ELLE. Elle a pourtant travaillé dans une institution pétainiste ?

E.R. Oui. Elle a été recrutée le 1er décembre 1942 dans le département Biologie de l’enfant et de l’adolescent de la fondation dirigée par Alexis Carrel. On ne sait pas combien de temps elle y a travaillé. Est-elle pour autant une collaborationniste adepte de l’eugénisme ? Certainement pas.

ELLE. A-t-elle eu, au cours de sa vie, des propos regrettant après coup son jugement sur Pétain ?

E.R.. Non. Sans doute parce qu’elle avait refoulé ce passé. J’en ai souvent parlé avec elle.
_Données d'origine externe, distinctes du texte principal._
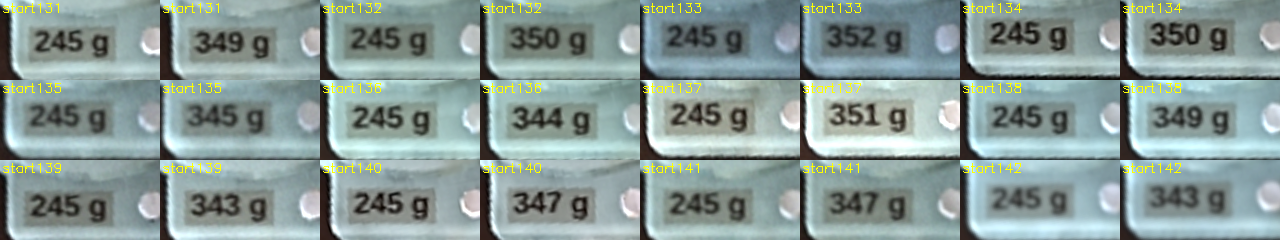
Ce n’était pas important à ses yeux, ce que je considère comme une erreur.

ELLE. Son psychanalyste, qu’elle semblait aduler, était-il un collaborationniste ?

Laforgue a « manqué » sa collaboration

E.R. René Laforgue, fondateur du mouvement psychanalytique français, Alsacien germanophone, ami de Freud, tente en 1940 de collaborer avec les nazis en créant à Paris un Institut de psychothérapie « aryanisé ». Mais les nazis ne le prennent pas au sérieux et refusent. Par la suite, il cache des Juifs dans sa propriété, ce qui fait que, à la Libération, il est acquitté devant un tribunal d’épuration. Laforgue a eu une conduite que l’on peut réprouver, mais il a « manqué » sa collaboration.
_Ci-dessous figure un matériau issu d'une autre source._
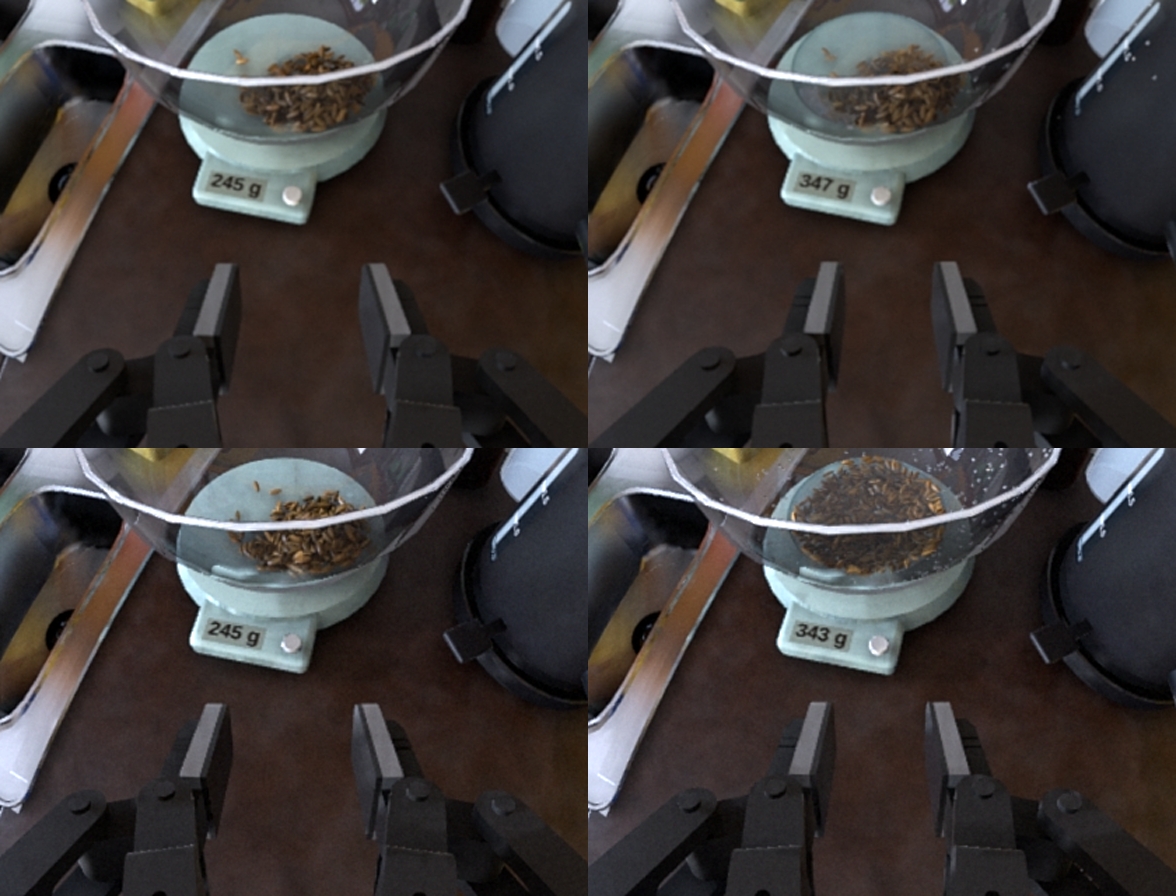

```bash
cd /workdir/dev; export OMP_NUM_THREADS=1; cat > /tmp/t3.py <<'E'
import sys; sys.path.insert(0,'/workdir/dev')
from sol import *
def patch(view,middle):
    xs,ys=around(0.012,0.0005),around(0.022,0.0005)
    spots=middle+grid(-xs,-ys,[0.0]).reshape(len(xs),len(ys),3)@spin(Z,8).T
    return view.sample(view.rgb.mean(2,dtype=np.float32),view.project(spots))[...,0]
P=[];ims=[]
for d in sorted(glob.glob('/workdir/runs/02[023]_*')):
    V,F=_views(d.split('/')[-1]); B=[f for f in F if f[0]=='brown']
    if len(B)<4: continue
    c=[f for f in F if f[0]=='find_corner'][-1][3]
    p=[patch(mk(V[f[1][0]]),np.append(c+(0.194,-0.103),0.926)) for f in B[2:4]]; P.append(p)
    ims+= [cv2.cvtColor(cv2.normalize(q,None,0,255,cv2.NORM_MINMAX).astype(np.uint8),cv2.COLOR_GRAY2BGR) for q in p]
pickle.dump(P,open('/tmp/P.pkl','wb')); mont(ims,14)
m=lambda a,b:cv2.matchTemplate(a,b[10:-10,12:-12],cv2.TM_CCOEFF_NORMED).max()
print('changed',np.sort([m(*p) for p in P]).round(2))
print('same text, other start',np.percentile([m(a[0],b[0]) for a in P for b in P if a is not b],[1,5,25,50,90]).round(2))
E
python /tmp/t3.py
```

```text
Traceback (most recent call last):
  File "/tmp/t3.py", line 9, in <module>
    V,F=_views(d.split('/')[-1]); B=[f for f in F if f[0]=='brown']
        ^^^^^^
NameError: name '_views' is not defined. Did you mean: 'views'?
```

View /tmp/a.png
ELLE. Que peut-on reprocher à l’héritage de Dolto ?

extraordinaire génie clinique

E.R. L’existence de ceux qui, hélas, répètent une doxa. Mais, dans l’histoire mémorielle de la France, Dolto reste une figure emblématique par son extraordinaire génie clinique. Elle a compris la souffrance des enfants. Même si elle n’a pas révolutionné la théorie analytique. Pour ne pas se permettre de dire n’importe quoi, une biographie sérieuse s’impose. Or, l’ayant droit n’en a jamais voulu. Elle a refusé plusieurs biographes professionnels. Ce n’est même pas pour cacher quoi que ce soit mais pour que rien ne lui échappe. Aucun historien sérieux ne peut travailler dans de telles conditions.